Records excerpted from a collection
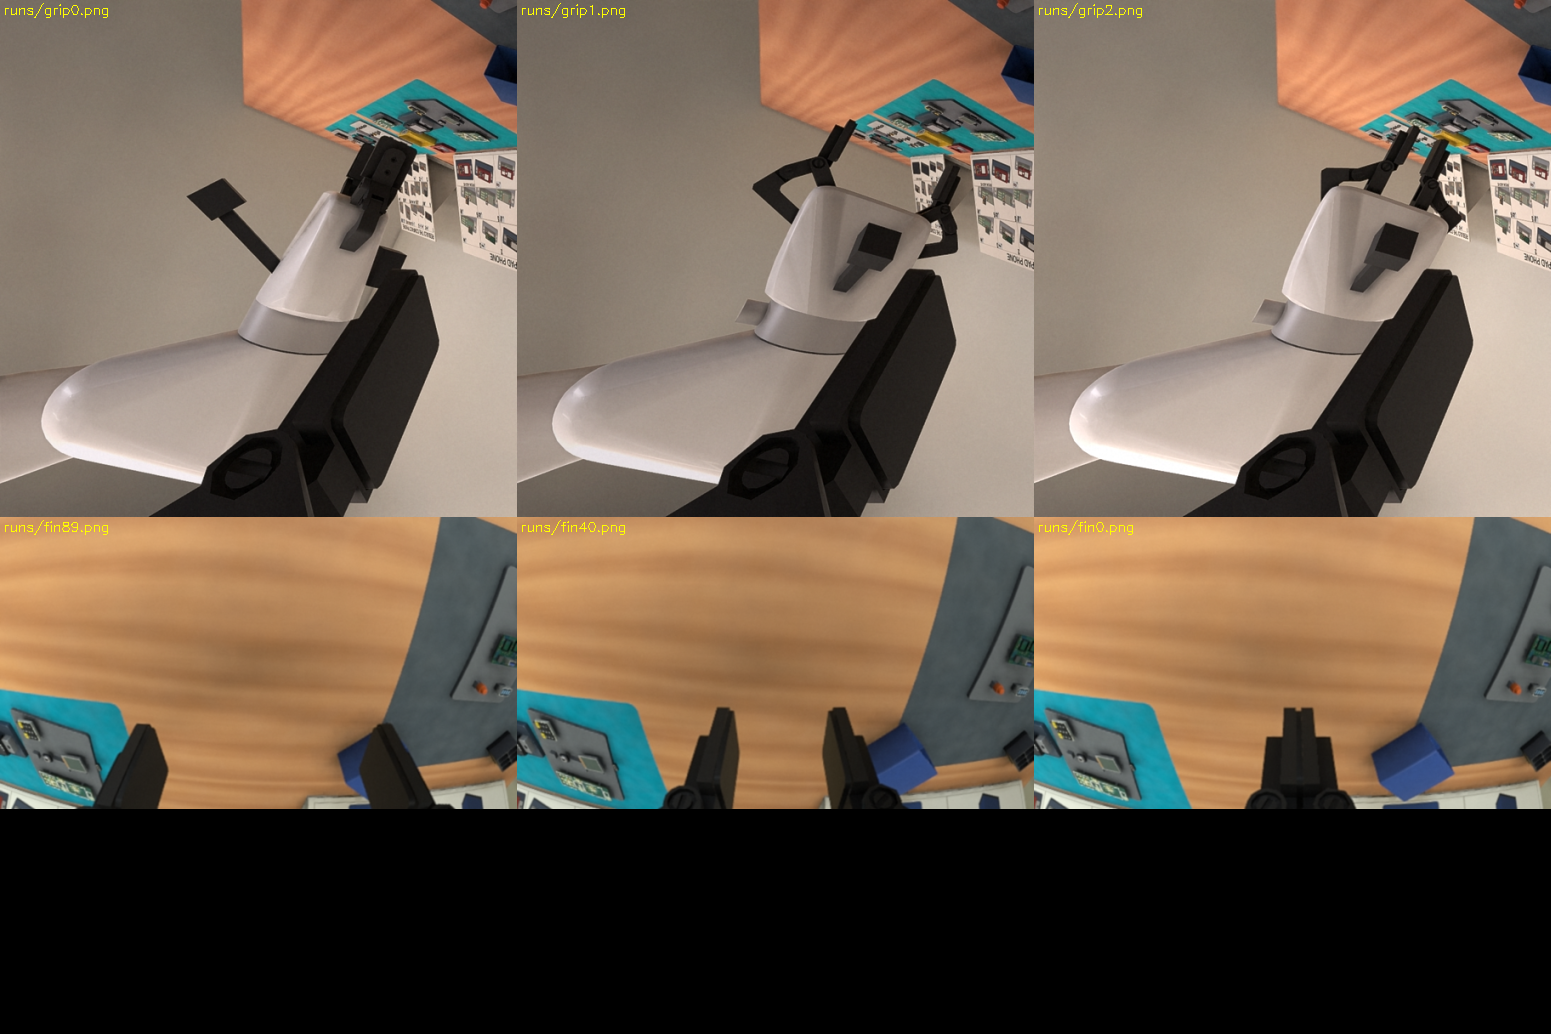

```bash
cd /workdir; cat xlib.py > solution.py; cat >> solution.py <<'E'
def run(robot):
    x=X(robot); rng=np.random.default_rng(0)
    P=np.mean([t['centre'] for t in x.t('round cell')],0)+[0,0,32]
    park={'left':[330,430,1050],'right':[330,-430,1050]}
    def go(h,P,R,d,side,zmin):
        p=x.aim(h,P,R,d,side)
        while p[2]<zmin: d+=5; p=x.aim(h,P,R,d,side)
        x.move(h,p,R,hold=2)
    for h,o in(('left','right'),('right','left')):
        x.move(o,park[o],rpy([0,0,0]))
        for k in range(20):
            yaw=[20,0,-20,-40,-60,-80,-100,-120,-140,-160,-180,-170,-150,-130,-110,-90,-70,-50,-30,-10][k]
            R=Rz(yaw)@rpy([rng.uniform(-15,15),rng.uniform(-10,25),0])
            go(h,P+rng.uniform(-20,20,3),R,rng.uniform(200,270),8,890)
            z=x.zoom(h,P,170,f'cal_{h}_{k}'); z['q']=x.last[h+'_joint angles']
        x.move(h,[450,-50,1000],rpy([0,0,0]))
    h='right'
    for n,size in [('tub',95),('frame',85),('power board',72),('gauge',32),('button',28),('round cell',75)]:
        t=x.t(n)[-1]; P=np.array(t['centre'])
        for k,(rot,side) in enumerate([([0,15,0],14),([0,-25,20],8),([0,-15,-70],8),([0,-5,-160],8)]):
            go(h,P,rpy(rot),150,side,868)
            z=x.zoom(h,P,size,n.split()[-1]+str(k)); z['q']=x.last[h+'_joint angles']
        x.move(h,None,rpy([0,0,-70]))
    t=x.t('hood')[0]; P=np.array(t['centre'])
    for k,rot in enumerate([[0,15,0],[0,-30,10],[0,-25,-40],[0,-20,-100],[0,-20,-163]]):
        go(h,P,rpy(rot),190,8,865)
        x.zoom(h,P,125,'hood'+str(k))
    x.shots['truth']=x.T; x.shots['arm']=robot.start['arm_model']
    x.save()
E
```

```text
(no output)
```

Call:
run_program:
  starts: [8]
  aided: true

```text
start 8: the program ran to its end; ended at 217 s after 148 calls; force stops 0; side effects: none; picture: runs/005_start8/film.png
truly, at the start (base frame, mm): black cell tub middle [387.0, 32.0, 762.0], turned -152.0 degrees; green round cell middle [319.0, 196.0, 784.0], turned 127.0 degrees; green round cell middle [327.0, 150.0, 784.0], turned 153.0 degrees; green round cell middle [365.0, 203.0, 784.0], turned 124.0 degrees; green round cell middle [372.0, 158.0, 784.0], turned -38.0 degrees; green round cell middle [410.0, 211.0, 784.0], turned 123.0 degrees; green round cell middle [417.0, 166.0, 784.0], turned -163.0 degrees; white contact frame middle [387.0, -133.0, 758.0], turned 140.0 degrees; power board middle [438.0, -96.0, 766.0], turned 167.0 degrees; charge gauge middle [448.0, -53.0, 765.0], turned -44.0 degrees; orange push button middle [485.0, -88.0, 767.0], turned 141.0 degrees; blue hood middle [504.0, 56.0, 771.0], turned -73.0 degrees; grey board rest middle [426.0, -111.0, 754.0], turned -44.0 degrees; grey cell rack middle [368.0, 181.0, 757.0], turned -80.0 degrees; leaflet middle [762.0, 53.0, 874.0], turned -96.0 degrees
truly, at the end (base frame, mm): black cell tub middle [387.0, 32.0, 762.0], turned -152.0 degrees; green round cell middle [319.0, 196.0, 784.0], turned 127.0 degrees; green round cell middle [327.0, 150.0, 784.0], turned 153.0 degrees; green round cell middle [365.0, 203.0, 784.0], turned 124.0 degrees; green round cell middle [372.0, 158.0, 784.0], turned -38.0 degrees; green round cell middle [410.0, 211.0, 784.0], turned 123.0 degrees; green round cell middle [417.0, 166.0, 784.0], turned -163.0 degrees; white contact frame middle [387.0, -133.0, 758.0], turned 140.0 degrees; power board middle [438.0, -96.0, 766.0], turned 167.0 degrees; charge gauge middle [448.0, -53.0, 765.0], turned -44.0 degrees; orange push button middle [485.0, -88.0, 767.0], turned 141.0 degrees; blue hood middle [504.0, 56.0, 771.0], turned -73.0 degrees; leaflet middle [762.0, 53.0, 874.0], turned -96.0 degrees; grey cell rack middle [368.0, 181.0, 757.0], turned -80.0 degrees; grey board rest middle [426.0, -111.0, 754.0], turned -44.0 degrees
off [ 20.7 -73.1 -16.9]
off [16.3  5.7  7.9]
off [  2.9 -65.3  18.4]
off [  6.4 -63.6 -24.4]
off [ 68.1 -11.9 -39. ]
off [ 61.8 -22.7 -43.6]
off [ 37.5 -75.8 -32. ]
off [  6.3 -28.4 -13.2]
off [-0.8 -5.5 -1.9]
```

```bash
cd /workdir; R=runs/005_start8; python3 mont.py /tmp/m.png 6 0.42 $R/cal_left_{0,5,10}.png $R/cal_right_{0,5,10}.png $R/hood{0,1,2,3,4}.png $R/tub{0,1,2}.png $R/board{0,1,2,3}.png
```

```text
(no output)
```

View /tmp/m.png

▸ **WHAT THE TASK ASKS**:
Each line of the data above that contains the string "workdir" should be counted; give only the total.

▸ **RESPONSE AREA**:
2